“Tarafel. Everyone I’ve ever spoken to about that infamous forest has their own tall tales about it. My travels have taken me far and wide in these lands, and everywhere I go I find the same superstitions.
“It was at Riverside that I found a senile old fisherman who wished nothing more than to share his wisdom with me. I made the mistake of mentioning the forest as a joke to a couple townspeople. I had thought that the fisherman’s attention was busy patching up his small wooden boat. Between the swings of his hammer he scolded me for my ignorance.
“’I take it you’ve never seen Tarafel with your own eyes, hmm? Don’t speak about what you don’t know, lad. Those woods are cursed. All manner of beasts in them woods will tear you apart quicker than you know what got you. And if it ain’t the creepies that do it, it’ll be Sid’ris Faris and his brood. Tarafel’s HIS woods, and death itself ain’t gonna stop him from keeping it.’”

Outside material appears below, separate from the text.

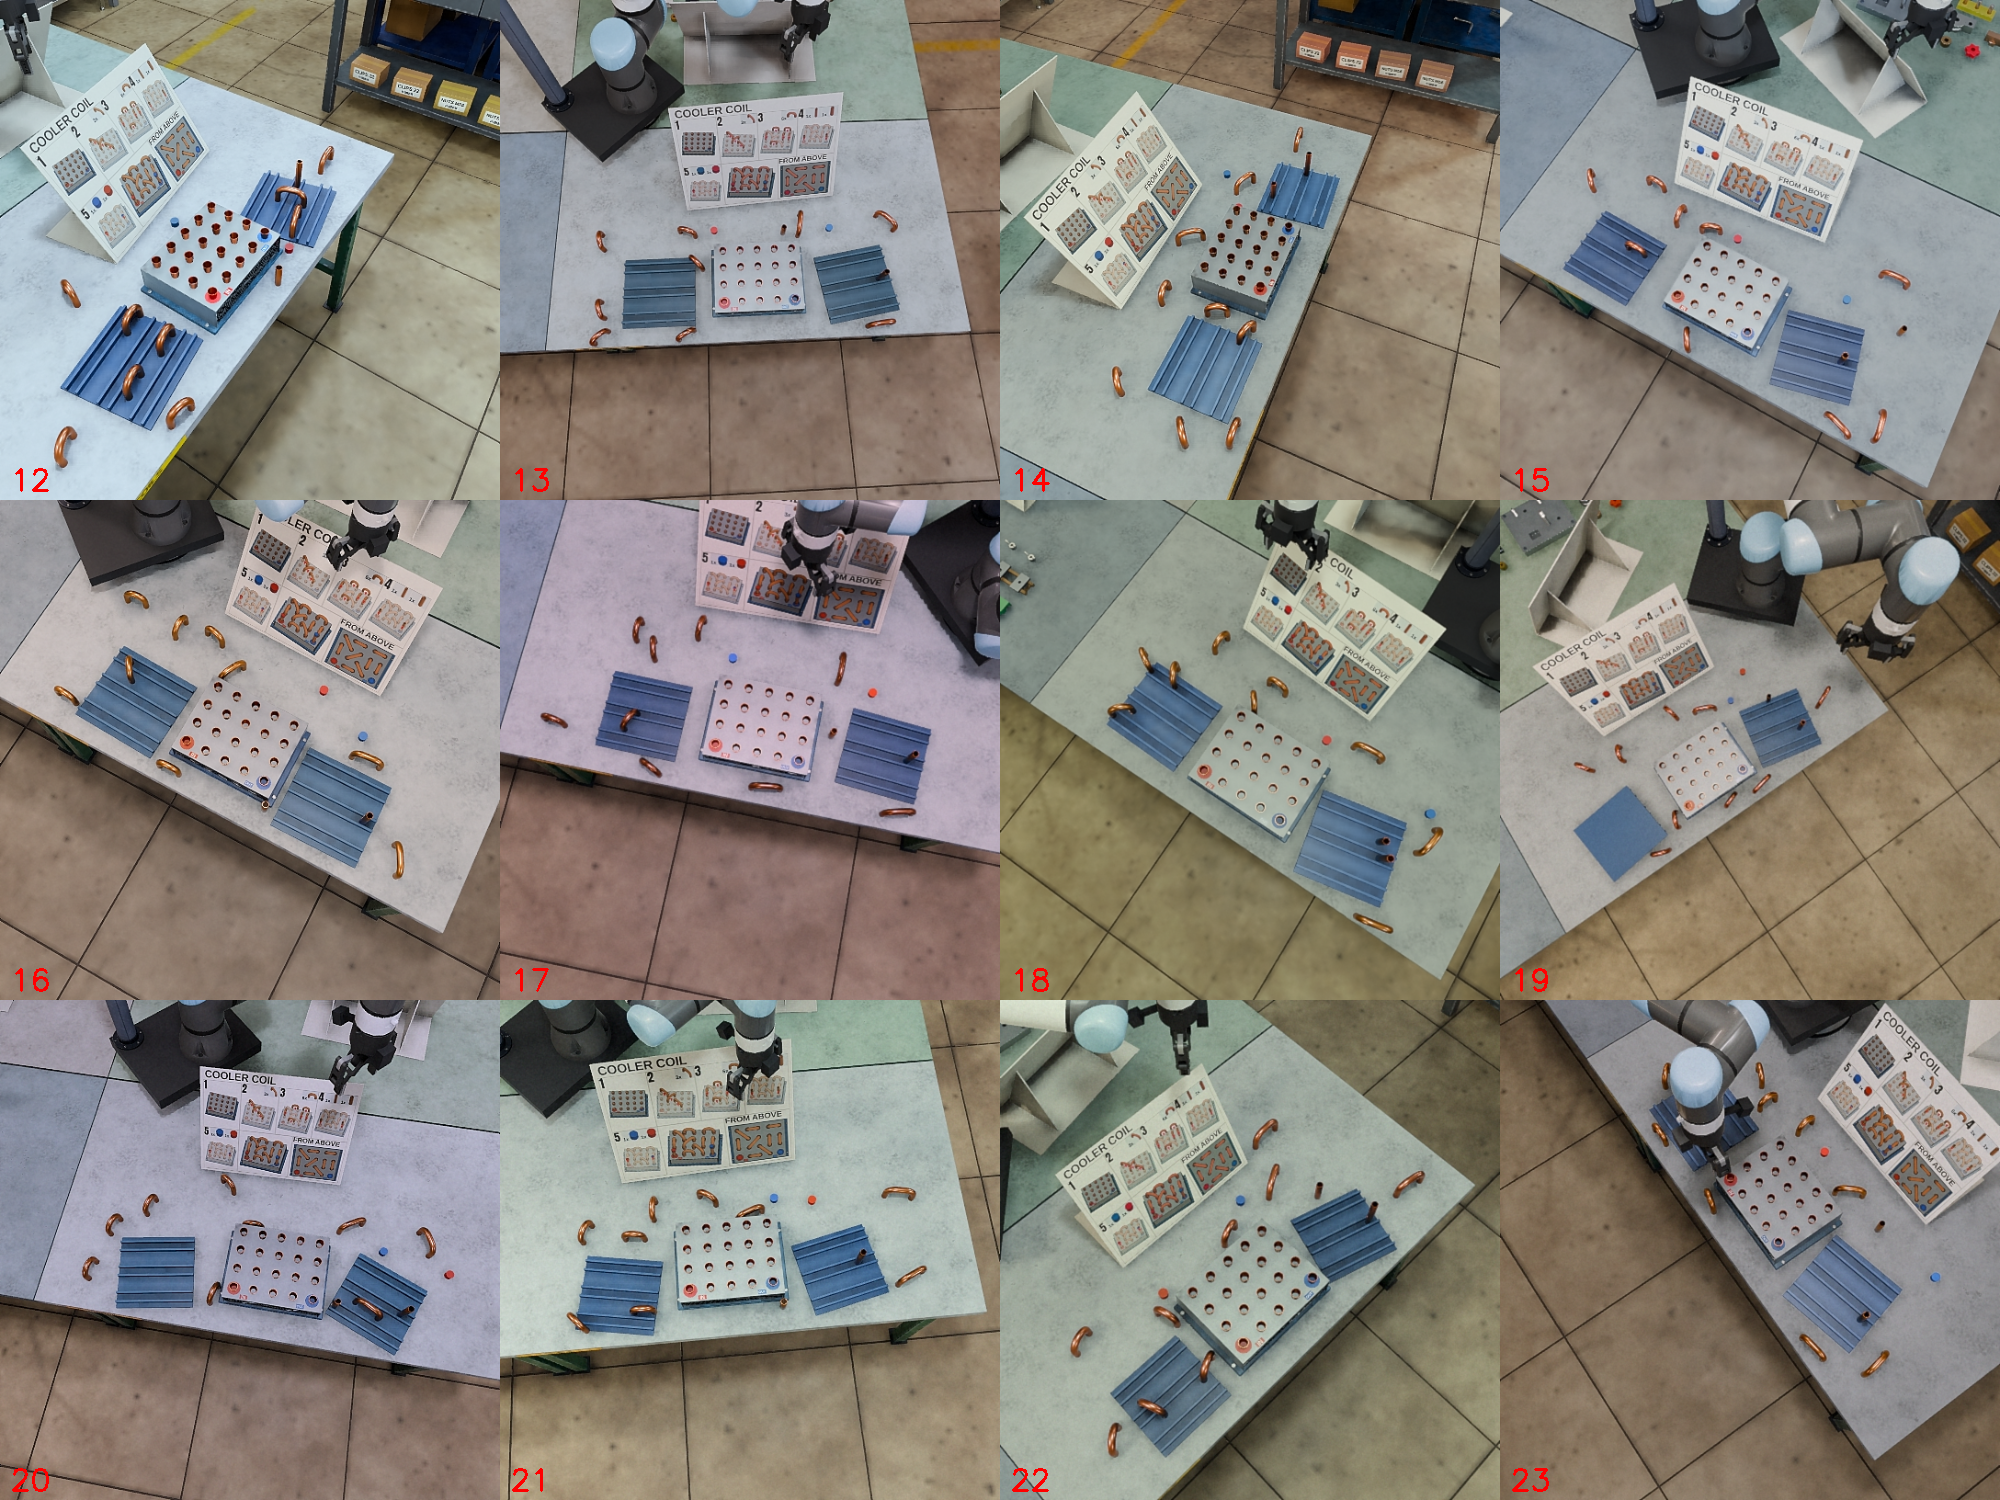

“Apparently, the man’s words carried with them the superstitions of the whole town. Those that were chatting and laughing with me seconds ago grew quiet. They averted their gaze and said nothing further on the subject. They concluded their business with me and sent me on my way later that day.
“Just once, I’d like to talk to the locals of one of those highland towns and not be asked to leave immediately afterwards.”
-GTT
He could smell it. Something that didn’t belong. The stench crept towards where he slept like a snake until it coiled around his throat and choked him. It smelled of brimstone; something acrid and toxic.
Smell of death.
It unnerved him and made him twitch and scuffle in his bed. He was restless and kept eyeing the door. It was open as it always was. Master never closes door. Always open to Ishmael.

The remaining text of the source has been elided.